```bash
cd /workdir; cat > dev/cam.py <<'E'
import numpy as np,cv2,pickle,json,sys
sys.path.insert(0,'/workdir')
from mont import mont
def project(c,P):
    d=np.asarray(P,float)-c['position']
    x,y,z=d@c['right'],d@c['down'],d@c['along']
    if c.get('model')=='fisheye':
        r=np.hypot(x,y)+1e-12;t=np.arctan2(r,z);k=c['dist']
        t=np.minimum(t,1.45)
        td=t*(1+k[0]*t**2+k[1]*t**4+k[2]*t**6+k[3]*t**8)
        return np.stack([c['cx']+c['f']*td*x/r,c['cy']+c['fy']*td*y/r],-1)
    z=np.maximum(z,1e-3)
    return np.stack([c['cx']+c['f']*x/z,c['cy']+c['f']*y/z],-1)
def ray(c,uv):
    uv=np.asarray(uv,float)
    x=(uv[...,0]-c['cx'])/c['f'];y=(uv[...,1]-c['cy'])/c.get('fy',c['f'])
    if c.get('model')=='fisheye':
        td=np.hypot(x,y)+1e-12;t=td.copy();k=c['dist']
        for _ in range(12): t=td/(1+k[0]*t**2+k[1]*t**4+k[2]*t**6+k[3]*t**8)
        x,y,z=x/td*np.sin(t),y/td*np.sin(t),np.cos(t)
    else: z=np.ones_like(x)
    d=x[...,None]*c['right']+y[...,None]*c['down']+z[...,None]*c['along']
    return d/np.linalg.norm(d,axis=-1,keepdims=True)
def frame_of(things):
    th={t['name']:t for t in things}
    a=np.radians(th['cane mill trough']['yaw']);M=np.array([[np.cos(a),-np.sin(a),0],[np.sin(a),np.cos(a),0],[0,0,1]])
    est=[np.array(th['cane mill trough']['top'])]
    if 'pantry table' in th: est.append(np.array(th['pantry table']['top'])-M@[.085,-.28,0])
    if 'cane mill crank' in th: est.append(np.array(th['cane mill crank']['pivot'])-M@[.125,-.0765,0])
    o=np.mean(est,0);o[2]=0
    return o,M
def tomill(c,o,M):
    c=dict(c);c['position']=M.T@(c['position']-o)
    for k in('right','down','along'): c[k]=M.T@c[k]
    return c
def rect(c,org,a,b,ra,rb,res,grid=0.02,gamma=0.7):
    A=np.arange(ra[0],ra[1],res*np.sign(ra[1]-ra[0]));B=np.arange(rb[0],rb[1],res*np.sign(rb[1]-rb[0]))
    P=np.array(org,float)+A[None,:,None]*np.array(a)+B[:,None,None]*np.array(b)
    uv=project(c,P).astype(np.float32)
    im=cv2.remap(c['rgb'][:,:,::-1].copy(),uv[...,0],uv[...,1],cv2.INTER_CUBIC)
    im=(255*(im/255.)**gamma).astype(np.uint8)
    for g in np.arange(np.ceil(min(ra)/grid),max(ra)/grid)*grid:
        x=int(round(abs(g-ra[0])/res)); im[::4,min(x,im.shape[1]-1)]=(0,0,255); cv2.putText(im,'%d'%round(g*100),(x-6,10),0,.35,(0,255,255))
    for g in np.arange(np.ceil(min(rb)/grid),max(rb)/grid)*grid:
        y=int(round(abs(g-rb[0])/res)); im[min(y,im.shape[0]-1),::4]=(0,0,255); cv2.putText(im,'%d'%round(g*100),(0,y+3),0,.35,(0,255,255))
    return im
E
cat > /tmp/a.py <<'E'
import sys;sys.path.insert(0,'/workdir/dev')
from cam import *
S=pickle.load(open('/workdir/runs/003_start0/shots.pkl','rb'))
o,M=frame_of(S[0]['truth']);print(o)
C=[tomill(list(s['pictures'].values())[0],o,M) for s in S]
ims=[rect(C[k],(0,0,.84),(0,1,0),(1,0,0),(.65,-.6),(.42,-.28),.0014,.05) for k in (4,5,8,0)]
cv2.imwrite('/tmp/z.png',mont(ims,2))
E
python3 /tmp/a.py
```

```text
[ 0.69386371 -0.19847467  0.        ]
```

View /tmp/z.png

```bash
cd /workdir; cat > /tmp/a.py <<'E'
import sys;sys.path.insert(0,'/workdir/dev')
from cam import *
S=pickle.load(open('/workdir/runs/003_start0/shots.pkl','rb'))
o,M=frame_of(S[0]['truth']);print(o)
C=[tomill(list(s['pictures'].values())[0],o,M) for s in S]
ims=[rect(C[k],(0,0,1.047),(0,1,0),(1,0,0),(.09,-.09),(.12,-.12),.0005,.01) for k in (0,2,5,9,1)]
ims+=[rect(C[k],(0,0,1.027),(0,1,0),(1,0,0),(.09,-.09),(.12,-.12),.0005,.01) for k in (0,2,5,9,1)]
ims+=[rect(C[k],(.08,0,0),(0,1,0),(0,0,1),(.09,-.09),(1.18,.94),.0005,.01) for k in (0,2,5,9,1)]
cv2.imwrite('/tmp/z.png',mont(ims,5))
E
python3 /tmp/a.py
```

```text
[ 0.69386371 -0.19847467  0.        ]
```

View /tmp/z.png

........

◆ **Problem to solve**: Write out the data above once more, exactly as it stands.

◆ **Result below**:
```bash
cd /workdir; cat > dev/cam.py <<'E'
import numpy as np,cv2,pickle,json,sys
sys.path.insert(0,'/workdir')
from mont import mont
def project(c,P):
    d=np.asarray(P,float)-c['position']
    x,y,z=d@c['right'],d@c['down'],d@c['along']
    if c.get('model')=='fisheye':
        r=np.hypot(x,y)+1e-12;t=np.arctan2(r,z);k=c['dist']
        t=np.minimum(t,1.45)
        td=t*(1+k[0]*t**2+k[1]*t**4+k[2]*t**6+k[3]*t**8)
        return np.stack([c['cx']+c['f']*td*x/r,c['cy']+c['fy']*td*y/r],-1)
    z=np.maximum(z,1e-3)
    return np.stack([c['cx']+c['f']*x/z,c['cy']+c['f']*y/z],-1)
def ray(c,uv):
    uv=np.asarray(uv,float)
    x=(uv[...,0]-c['cx'])/c['f'];y=(uv[...,1]-c['cy'])/c.get('fy',c['f'])
    if c.get('model')=='fisheye':
        td=np.hypot(x,y)+1e-12;t=td.copy();k=c['dist']
        for _ in range(12): t=td/(1+k[0]*t**2+k[1]*t**4+k[2]*t**6+k[3]*t**8)
        x,y,z=x/td*np.sin(t),y/td*np.sin(t),np.cos(t)
    else: z=np.ones_like(x)
    d=x[...,None]*c['right']+y[...,None]*c['down']+z[...,None]*c['along']
    return d/np.linalg.norm(d,axis=-1,keepdims=True)
def frame_of(things):
    th={t['name']:t for t in things}
    a=np.radians(th['cane mill trough']['yaw']);M=np.array([[np.cos(a),-np.sin(a),0],[np.sin(a),np.cos(a),0],[0,0,1]])
    est=[np.array(th['cane mill trough']['top'])]
    if 'pantry table' in th: est.append(np.array(th['pantry table']['top'])-M@[.085,-.28,0])
    if 'cane mill crank' in th: est.append(np.array(th['cane mill crank']['pivot'])-M@[.125,-.0765,0])
    o=np.mean(est,0);o[2]=0
    return o,M
def tomill(c,o,M):
    c=dict(c);c['position']=M.T@(c['position']-o)
    for k in('right','down','along'): c[k]=M.T@c[k]
    return c
def rect(c,org,a,b,ra,rb,res,grid=0.02,gamma=0.7):
    A=np.arange(ra[0],ra[1],res*np.sign(ra[1]-ra[0]));B=np.arange(rb[0],rb[1],res*np.sign(rb[1]-rb[0]))
    P=np.array(org,float)+A[None,:,None]*np.array(a)+B[:,None,None]*np.array(b)
    uv=project(c,P).astype(np.float32)
    im=cv2.remap(c['rgb'][:,:,::-1].copy(),uv[...,0],uv[...,1],cv2.INTER_CUBIC)
    im=(255*(im/255.)**gamma).astype(np.uint8)
    for g in np.arange(np.ceil(min(ra)/grid),max(ra)/grid)*grid:
        x=int(round(abs(g-ra[0])/res)); im[::4,min(x,im.shape[1]-1)]=(0,0,255); cv2.putText(im,'%d'%round(g*100),(x-6,10),0,.35,(0,255,255))
    for g in np.arange(np.ceil(min(rb)/grid),max(rb)/grid)*grid:
        y=int(round(abs(g-rb[0])/res)); im[min(y,im.shape[0]-1),::4]=(0,0,255); cv2.putText(im,'%d'%round(g*100),(0,y+3),0,.35,(0,255,255))
    return im
E
cat > /tmp/a.py <<'E'
import sys;sys.path.insert(0,'/workdir/dev')
from cam import *
S=pickle.load(open('/workdir/runs/003_start0/shots.pkl','rb'))
o,M=frame_of(S[0]['truth']);print(o)
C=[tomill(list(s['pictures'].values())[0],o,M) for s in S]
ims=[rect(C[k],(0,0,.84),(0,1,0),(1,0,0),(.65,-.6),(.42,-.28),.0014,.05) for k in (4,5,8,0)]
cv2.imwrite('/tmp/z.png',mont(ims,2))
E
python3 /tmp/a.py
```

```text
[ 0.69386371 -0.19847467  0.        ]
```

View /tmp/z.png

```bash
cd /workdir; cat > /tmp/a.py <<'E'
import sys;sys.path.insert(0,'/workdir/dev')
from cam import *
S=pickle.load(open('/workdir/runs/003_start0/shots.pkl','rb'))
o,M=frame_of(S[0]['truth']);print(o)
C=[tomill(list(s['pictures'].values())[0],o,M) for s in S]
ims=[rect(C[k],(0,0,1.047),(0,1,0),(1,0,0),(.09,-.09),(.12,-.12),.0005,.01) for k in (0,2,5,9,1)]
ims+=[rect(C[k],(0,0,1.027),(0,1,0),(1,0,0),(.09,-.09),(.12,-.12),.0005,.01) for k in (0,2,5,9,1)]
ims+=[rect(C[k],(.08,0,0),(0,1,0),(0,0,1),(.09,-.09),(1.18,.94),.0005,.01) for k in (0,2,5,9,1)]
cv2.imwrite('/tmp/z.png',mont(ims,5))
E
python3 /tmp/a.py
```

```text
[ 0.69386371 -0.19847467  0.        ]
```

View /tmp/z.png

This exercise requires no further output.